Migrants near US-Mexico border wait in the cold for key asylum ruling
EL PASO, Texas - Hairdresser Grisel Garcés survived a harrowing, four-month journey from her native Venezuela through tropical jungles, migrant detention centers in southern Mexico and then jolting railcar rides north toward the U.S. border.
Now on the Mexican side of the Rio Grande across from El Paso, Texas, she's anxiously awaiting a pending U.S. Supreme Court decision on asylum restrictions expected to affect her and thousands of other migrants at crossings along some 1,900 miles (3,100 kilometers) of border from Texas to California. And she's doing so while living outside as winter temperatures plunge over much of the U.S. and across the border.
She told of fleeing economic hardship only to find more hardship, such as now having to shiver through temperatures colder than any she's ever experienced.
Immigrants warm by a fire at dawn after spending a night alongside the U.S.-Mexico border fence on December 22, 2022 in El Paso, Texas. (Photo by John Moore/Getty Images)

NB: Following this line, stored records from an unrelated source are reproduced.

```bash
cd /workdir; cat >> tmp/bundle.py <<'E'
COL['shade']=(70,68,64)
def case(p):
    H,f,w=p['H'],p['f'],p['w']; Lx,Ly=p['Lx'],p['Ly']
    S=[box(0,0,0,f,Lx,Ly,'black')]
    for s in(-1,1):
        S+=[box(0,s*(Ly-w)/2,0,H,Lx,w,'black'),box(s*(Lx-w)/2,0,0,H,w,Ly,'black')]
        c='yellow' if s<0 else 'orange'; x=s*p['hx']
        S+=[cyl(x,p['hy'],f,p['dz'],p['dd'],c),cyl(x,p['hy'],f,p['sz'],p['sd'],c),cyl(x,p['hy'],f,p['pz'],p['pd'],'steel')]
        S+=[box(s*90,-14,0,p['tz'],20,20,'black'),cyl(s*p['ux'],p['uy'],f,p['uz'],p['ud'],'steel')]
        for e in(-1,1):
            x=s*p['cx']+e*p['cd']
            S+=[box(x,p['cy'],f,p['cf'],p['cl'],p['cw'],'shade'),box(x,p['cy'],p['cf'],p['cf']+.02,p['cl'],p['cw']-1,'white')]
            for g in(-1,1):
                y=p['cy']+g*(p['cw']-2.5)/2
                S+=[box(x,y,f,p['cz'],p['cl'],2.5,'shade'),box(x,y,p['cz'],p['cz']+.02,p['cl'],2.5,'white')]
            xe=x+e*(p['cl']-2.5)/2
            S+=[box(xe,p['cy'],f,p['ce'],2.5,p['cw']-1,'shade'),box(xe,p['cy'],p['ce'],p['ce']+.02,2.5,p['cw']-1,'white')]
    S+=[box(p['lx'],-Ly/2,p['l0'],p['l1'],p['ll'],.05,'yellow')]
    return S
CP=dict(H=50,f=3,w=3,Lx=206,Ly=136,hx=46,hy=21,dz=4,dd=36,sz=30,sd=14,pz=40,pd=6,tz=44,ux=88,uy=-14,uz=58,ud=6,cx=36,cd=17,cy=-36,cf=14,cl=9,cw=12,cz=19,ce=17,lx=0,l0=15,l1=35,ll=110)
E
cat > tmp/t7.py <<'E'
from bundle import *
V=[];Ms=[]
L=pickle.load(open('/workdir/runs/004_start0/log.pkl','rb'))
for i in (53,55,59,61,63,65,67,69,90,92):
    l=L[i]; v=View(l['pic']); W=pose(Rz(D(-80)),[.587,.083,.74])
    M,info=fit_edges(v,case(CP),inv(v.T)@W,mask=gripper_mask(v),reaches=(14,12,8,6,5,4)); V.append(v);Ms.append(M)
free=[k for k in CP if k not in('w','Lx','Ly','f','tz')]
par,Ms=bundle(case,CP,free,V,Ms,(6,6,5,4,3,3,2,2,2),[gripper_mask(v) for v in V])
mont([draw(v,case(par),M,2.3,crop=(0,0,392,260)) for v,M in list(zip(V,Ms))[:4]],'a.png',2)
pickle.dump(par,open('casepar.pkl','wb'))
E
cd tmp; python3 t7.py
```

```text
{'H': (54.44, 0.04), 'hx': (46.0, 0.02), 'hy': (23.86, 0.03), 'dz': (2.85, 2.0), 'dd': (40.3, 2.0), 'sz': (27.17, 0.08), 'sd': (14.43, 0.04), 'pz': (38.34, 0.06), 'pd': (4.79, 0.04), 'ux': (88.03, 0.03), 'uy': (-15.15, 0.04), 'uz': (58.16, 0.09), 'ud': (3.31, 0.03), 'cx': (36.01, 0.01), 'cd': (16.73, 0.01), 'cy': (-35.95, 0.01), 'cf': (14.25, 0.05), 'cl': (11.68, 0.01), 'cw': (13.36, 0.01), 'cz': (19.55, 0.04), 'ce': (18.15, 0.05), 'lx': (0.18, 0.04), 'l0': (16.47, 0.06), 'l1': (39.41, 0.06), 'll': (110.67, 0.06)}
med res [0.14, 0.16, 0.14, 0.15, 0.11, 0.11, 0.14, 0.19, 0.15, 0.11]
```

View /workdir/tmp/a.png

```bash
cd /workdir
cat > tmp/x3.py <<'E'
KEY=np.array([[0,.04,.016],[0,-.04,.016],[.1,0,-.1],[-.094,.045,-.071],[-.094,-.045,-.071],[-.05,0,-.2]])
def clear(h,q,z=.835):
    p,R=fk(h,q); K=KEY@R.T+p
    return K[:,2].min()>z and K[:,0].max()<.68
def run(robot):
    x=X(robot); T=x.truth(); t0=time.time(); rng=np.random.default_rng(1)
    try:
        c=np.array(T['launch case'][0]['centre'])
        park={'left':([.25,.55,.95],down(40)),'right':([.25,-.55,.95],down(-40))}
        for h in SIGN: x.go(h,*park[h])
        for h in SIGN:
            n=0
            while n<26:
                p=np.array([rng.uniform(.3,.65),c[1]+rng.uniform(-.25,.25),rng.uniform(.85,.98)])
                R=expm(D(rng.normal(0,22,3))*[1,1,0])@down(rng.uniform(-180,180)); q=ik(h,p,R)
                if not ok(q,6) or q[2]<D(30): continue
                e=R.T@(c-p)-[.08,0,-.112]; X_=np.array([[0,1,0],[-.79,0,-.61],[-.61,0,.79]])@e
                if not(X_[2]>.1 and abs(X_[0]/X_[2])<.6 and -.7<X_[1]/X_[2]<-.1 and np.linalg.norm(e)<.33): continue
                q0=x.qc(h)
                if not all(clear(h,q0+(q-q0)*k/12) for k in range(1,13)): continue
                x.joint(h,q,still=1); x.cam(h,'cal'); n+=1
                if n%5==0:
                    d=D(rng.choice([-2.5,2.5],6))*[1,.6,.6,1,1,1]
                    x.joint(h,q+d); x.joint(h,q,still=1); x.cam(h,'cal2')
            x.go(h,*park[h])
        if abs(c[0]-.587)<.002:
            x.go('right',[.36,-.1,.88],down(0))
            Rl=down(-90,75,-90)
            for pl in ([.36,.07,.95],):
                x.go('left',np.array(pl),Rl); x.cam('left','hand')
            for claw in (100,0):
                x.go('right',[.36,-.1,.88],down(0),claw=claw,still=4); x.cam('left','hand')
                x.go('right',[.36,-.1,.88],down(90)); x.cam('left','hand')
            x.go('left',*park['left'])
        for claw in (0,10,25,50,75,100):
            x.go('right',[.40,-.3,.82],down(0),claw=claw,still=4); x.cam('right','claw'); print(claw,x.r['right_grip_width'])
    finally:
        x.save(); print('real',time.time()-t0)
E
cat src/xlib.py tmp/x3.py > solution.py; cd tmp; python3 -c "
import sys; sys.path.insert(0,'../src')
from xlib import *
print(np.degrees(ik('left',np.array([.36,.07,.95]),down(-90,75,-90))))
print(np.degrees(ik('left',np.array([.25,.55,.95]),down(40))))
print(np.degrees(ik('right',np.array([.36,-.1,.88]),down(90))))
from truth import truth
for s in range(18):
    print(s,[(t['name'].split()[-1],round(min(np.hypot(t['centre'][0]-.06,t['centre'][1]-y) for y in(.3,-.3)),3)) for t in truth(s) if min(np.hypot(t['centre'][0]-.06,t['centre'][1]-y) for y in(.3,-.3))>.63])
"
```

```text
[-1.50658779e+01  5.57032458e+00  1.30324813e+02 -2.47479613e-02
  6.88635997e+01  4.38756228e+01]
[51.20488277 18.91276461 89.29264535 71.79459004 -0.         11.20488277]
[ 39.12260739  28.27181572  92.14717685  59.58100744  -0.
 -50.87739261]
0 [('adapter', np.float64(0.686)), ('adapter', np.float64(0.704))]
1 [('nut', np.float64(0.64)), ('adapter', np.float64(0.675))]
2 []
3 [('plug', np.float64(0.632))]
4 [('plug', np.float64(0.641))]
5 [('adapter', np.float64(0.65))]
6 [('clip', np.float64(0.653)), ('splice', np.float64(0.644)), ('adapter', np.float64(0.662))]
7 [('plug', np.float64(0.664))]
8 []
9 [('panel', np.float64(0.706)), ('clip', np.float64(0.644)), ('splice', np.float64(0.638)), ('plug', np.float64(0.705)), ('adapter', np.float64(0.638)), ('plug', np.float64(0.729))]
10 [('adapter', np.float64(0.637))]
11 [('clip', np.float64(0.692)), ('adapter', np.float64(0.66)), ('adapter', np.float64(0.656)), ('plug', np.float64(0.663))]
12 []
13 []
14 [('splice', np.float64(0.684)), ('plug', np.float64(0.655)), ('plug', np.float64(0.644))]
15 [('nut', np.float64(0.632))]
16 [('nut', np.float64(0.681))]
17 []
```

"Riding the train was bad. Here the situation is even worse. You just turn yourself over to God’s mercy," said Garcés, who left a school-aged daughter behind, hoping to reach the U.S. with her husband.
Their savings exhausted, some days they don’t eat. And on Thursday, Garcés waited and watched as hundreds of migrants formed a line to gradually pass through a gate in the border fence for processing by U.S. immigration officials. She fears immediate deportation under current asylum restrictions and doesn’t dare cross the shallow waters of the Rio Grande within view.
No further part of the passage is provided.